【質問者】
髙橋秀典 大阪国際がんセンター消化器外科膵臓外科長
【術前化学療法を8カ月以上施行できた症例,tumor markerの十分低下した症例などが候補として挙げられる】
膵癌の外科切除は困難で,診断時に切除可能な割合は15~20%にすぎず,局所進行を理由に切除不能(UR-LA)となる割合が約40%,遠隔転移を理由に切除不能(UR-M)となる割合が35%です。
切除不能(unresectable:UR)膵癌に対して化学療法後に切除する試みがconversion surgery(CS)です。

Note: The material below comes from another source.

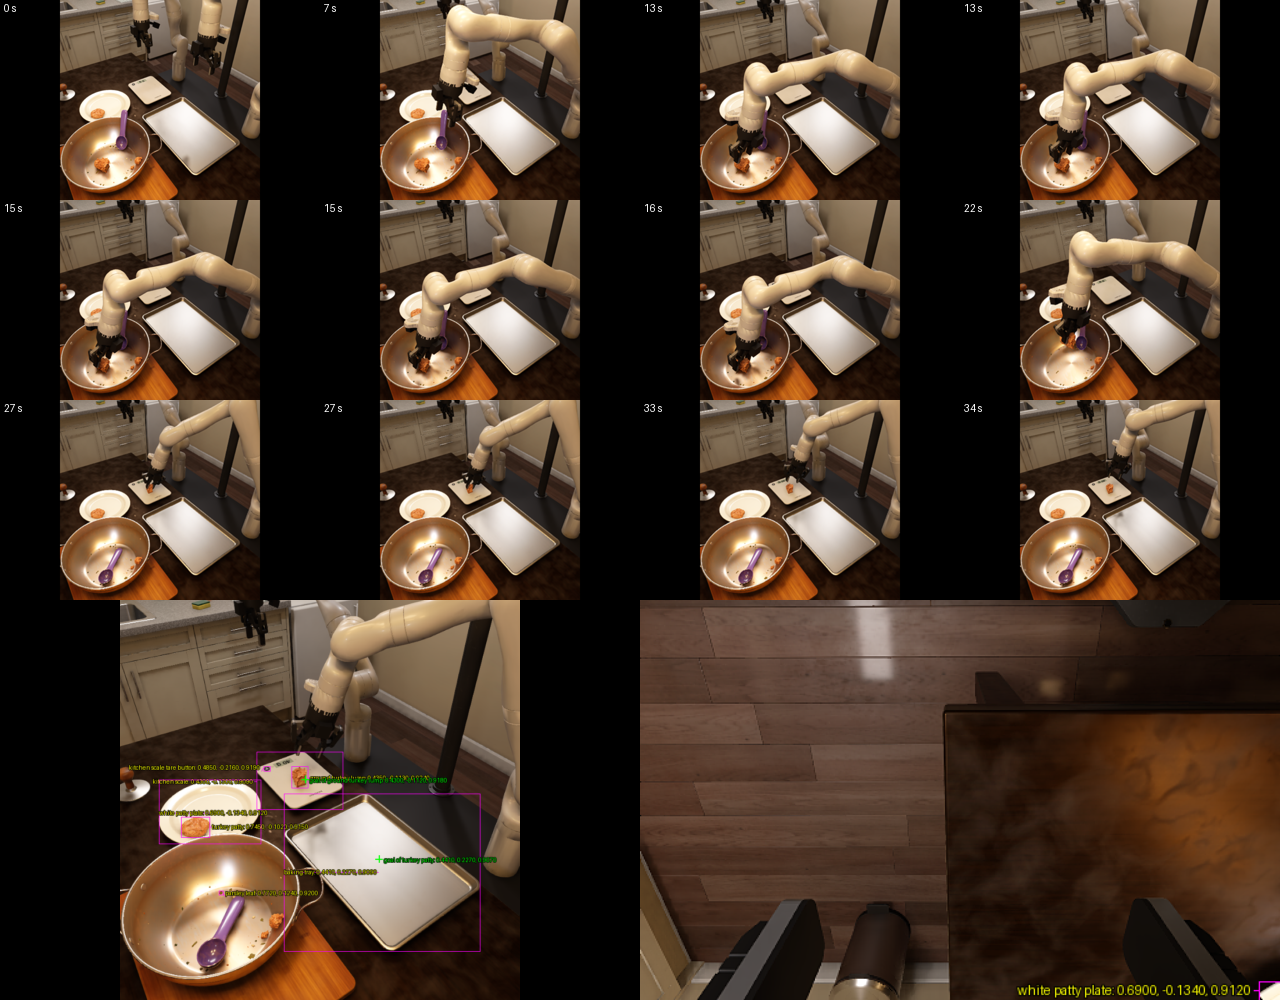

CSの報告は2000年代からあるものの,本格化したのはFOLFIRINOXやゲムシタビン+nab- paclitaxel(GnP)による新規化学療法が2011年以降に登場してからです。例を挙げると,ハイデルベルク大学でFOLFIRINOXを中心に化学療法(化療)を加えたUR-LA患者575例の切除率は61%,生存期間の中央値は15.3カ月(非CS例は8.5カ月)だったという報告があります1)。また,Johns Hopkins大学では,4カ月以上化療を継続した116例のUR-LA患者の72%にCSを施行し,生存期間の中央値は約35カ月(非CS例は約16カ月)でした2)。一方,イタリアで行った前向き登録では,6割のUR-LA患者を含む680症例のCS率は約9%にすぎませんでした3)。このように,欧米の化療後のCSの結果には大きなばらつきがあります。これは,治療対象がUR-LAのみならず,切除可能境界(borderline resectable:BR)やUR-Mを含み多様であること,施設間の切除適応の違いなどに起因していると思います。